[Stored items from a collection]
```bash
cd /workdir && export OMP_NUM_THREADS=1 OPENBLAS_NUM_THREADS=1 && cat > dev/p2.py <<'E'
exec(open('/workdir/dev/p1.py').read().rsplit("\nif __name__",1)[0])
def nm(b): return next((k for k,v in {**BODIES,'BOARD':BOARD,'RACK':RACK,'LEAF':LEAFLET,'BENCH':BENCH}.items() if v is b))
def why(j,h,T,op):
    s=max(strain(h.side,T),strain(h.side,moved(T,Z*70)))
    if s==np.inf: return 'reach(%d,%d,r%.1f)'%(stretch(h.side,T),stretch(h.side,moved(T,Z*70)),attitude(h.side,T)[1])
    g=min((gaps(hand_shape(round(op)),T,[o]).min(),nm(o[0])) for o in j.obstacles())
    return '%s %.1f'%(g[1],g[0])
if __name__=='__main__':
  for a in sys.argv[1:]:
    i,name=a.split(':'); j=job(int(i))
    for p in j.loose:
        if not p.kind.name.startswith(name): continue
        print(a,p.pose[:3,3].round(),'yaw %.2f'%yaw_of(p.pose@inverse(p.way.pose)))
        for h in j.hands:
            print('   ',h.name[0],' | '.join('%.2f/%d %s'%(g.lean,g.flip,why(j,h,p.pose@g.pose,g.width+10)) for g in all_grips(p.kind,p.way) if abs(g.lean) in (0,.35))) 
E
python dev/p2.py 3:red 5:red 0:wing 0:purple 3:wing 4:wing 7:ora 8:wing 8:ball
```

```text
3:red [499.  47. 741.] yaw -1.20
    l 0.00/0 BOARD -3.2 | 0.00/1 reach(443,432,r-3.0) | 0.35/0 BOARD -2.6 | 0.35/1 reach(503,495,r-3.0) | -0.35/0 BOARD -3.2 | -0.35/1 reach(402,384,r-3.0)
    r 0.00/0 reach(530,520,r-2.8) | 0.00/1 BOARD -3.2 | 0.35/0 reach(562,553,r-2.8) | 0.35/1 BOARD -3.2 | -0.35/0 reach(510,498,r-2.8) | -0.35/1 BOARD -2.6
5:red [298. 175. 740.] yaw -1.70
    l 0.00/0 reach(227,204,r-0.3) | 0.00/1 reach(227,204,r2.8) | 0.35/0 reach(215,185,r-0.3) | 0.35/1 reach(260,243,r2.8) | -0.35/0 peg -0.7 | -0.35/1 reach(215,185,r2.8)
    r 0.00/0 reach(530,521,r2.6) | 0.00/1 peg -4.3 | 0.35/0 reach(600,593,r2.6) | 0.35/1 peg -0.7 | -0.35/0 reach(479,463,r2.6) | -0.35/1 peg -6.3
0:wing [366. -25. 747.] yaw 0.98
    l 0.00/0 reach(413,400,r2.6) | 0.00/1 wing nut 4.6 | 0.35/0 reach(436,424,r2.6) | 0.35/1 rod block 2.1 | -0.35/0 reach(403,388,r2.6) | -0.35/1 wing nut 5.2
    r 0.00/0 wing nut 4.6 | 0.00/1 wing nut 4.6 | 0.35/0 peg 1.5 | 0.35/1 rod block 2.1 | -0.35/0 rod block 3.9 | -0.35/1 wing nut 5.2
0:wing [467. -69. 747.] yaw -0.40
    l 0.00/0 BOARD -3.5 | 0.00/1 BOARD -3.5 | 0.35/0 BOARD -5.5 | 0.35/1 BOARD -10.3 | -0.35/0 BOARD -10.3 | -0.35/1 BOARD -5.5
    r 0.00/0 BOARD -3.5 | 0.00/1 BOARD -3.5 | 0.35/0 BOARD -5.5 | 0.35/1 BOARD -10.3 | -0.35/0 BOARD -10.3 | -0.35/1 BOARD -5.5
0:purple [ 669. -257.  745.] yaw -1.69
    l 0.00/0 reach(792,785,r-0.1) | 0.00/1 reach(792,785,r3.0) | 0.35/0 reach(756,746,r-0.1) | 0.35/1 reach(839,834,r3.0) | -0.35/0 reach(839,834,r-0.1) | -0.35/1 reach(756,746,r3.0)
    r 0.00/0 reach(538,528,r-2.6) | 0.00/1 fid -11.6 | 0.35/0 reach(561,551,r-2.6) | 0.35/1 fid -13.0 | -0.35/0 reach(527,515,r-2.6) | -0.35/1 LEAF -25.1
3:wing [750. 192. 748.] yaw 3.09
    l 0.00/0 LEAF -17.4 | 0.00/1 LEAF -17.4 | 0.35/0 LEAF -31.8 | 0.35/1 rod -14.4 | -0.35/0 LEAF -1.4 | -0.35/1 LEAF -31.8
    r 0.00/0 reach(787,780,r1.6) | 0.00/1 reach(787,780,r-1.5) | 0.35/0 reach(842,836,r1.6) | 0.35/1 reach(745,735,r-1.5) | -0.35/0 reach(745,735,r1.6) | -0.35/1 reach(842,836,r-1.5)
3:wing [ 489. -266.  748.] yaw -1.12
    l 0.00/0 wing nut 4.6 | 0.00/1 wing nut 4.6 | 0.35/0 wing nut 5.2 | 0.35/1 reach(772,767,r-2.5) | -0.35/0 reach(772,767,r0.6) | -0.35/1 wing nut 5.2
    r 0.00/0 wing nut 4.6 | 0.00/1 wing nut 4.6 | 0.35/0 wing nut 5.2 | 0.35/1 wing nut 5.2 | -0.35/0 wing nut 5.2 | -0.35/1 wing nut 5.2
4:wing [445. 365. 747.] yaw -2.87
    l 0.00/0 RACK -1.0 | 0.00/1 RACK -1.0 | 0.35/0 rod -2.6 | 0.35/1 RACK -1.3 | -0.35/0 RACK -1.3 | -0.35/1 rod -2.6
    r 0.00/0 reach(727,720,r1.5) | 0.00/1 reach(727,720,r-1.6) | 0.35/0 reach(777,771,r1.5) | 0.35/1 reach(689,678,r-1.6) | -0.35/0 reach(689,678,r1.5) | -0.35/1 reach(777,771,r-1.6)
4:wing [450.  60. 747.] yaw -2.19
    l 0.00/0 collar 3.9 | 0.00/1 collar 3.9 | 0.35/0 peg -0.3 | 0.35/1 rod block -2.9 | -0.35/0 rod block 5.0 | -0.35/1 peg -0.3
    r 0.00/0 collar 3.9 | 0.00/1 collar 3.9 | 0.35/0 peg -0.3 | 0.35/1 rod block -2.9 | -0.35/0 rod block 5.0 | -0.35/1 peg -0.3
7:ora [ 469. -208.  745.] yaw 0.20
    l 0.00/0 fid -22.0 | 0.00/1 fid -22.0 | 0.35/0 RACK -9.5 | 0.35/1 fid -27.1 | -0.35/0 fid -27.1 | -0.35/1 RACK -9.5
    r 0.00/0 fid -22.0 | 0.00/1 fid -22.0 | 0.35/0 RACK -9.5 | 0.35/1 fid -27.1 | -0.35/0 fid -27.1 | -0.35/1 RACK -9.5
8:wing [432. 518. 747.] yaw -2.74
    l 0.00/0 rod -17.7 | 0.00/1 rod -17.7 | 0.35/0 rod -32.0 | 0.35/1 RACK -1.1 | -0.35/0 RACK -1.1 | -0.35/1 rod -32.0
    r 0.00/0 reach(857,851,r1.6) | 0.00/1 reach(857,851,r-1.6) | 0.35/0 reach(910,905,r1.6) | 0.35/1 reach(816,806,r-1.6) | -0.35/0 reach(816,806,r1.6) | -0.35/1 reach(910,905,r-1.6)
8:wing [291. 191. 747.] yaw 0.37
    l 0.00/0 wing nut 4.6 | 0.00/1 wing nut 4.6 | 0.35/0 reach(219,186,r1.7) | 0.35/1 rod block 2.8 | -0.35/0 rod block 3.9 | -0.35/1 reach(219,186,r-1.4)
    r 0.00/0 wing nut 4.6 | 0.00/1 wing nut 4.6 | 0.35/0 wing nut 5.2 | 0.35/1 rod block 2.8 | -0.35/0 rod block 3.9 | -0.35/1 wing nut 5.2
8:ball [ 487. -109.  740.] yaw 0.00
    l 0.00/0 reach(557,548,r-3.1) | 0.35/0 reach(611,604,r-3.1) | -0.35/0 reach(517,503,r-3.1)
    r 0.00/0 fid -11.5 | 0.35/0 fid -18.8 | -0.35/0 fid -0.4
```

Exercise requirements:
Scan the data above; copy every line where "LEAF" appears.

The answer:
def nm(b): return next((k for k,v in {**BODIES,'BOARD':BOARD,'RACK':RACK,'LEAF':LEAFLET,'BENCH':BENCH}.items() if v is b))
    r 0.00/0 reach(538,528,r-2.6) | 0.00/1 fid -11.6 | 0.35/0 reach(561,551,r-2.6) | 0.35/1 fid -13.0 | -0.35/0 reach(527,515,r-2.6) | -0.35/1 LEAF -25.1
    l 0.00/0 LEAF -17.4 | 0.00/1 LEAF -17.4 | 0.35/0 LEAF -31.8 | 0.35/1 rod -14.4 | -0.35/0 LEAF -1.4 | -0.35/1 LEAF -31.8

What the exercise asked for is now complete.